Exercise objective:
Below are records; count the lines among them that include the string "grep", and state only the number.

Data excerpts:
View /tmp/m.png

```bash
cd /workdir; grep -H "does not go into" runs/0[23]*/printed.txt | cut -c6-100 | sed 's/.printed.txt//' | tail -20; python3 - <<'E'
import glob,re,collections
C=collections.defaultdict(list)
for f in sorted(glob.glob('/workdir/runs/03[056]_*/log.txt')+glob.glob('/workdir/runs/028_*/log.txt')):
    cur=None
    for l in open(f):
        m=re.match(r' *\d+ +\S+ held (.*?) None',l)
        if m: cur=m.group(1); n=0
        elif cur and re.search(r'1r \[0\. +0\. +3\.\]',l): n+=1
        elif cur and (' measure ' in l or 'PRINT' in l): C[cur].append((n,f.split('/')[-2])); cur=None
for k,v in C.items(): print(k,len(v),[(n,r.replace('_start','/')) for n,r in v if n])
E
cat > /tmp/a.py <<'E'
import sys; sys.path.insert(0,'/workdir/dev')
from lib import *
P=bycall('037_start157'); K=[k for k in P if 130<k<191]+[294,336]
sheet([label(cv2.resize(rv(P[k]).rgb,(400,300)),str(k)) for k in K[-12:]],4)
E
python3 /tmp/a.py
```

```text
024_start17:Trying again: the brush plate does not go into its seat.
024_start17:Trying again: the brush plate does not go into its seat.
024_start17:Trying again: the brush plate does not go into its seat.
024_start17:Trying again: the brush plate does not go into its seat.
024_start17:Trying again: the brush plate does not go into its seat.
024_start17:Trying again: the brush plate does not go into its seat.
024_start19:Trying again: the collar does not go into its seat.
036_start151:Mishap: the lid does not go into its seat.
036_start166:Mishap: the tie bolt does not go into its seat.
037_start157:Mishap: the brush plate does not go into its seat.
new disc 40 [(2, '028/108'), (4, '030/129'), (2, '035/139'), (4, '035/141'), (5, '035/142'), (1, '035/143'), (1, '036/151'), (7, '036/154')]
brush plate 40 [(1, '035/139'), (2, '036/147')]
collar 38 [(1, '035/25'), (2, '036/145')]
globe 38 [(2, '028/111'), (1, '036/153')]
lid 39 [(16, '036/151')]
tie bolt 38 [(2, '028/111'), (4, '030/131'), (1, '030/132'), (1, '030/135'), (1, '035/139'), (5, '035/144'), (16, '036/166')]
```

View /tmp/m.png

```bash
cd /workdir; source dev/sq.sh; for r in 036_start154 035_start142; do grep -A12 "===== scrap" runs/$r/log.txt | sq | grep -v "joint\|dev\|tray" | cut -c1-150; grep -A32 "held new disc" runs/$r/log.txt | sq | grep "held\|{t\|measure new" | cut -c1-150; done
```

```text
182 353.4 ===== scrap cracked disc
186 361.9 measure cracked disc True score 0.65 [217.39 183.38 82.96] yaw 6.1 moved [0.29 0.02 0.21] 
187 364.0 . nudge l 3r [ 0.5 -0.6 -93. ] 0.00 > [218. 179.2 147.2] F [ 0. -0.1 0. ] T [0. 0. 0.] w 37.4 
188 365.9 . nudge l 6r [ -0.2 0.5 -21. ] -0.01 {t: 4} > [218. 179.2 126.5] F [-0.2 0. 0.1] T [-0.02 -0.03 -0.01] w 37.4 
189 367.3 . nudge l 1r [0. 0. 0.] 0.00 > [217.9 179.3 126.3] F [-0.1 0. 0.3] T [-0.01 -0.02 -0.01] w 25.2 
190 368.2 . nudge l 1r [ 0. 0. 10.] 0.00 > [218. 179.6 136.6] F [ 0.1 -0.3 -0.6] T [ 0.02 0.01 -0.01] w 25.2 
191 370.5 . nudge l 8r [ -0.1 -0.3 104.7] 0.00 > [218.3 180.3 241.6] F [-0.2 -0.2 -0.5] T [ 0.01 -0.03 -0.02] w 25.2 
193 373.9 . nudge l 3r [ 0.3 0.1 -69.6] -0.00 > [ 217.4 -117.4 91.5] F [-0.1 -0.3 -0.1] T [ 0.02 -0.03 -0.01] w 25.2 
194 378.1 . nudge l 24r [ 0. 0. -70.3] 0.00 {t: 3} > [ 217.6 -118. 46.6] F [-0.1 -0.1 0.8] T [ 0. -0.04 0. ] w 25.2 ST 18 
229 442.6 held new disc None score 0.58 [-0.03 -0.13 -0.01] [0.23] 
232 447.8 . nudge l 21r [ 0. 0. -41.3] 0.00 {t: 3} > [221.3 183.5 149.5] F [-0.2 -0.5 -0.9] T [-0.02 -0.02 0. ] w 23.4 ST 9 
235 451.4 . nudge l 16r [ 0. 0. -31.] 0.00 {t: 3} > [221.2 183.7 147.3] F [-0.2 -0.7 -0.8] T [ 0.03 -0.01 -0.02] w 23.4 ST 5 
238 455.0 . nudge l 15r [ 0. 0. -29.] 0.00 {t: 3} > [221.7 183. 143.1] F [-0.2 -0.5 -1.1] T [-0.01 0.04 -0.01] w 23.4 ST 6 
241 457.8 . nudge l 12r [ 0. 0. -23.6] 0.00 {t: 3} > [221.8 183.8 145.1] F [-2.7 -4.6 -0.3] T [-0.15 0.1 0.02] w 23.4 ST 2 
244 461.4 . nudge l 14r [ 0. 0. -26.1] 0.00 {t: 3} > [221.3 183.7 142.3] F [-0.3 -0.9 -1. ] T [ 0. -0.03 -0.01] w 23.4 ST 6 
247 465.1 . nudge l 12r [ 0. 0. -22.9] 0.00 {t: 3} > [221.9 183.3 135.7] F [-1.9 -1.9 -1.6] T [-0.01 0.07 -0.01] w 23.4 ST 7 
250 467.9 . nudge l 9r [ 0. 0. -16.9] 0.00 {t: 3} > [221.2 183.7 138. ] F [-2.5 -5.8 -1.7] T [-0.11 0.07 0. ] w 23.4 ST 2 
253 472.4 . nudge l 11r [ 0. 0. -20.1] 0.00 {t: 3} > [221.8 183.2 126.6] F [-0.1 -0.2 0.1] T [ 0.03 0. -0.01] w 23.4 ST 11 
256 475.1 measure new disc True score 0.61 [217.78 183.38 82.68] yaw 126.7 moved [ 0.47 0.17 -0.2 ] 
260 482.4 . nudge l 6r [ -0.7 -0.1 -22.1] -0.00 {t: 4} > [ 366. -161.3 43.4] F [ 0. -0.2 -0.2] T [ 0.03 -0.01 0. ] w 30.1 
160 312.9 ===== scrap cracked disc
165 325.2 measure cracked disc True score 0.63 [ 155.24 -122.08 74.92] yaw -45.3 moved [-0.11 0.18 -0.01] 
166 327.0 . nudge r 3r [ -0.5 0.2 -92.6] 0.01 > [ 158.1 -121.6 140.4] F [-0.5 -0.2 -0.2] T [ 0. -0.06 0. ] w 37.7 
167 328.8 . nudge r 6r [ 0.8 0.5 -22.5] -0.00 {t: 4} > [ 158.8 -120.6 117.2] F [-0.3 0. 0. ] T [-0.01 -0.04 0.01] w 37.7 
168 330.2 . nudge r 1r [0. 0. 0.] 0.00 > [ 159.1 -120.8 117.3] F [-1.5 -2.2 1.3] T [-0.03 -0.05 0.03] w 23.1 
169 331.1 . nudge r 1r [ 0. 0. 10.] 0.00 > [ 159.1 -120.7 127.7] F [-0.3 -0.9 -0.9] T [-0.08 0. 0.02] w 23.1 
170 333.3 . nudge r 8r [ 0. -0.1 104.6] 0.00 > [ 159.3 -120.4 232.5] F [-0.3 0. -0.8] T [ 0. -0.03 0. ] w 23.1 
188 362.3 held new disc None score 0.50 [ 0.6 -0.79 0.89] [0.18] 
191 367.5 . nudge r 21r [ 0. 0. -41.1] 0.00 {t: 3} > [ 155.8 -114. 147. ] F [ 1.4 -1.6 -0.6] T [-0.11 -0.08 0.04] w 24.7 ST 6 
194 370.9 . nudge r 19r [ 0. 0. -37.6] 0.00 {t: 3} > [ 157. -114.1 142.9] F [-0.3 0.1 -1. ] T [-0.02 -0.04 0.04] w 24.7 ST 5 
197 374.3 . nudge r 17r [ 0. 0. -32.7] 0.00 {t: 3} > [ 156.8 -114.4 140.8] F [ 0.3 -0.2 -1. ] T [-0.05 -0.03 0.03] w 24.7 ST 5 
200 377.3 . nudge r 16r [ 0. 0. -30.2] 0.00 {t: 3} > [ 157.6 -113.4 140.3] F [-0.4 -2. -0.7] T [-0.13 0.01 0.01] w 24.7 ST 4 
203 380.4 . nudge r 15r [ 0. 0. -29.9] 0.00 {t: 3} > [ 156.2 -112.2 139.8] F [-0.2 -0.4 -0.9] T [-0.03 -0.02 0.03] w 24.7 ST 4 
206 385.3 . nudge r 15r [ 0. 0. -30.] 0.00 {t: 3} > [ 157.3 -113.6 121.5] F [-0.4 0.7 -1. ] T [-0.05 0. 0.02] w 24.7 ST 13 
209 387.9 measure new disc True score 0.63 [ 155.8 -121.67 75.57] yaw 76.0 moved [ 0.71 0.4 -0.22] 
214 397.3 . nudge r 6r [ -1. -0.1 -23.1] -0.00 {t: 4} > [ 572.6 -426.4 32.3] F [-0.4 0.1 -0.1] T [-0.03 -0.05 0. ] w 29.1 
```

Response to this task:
2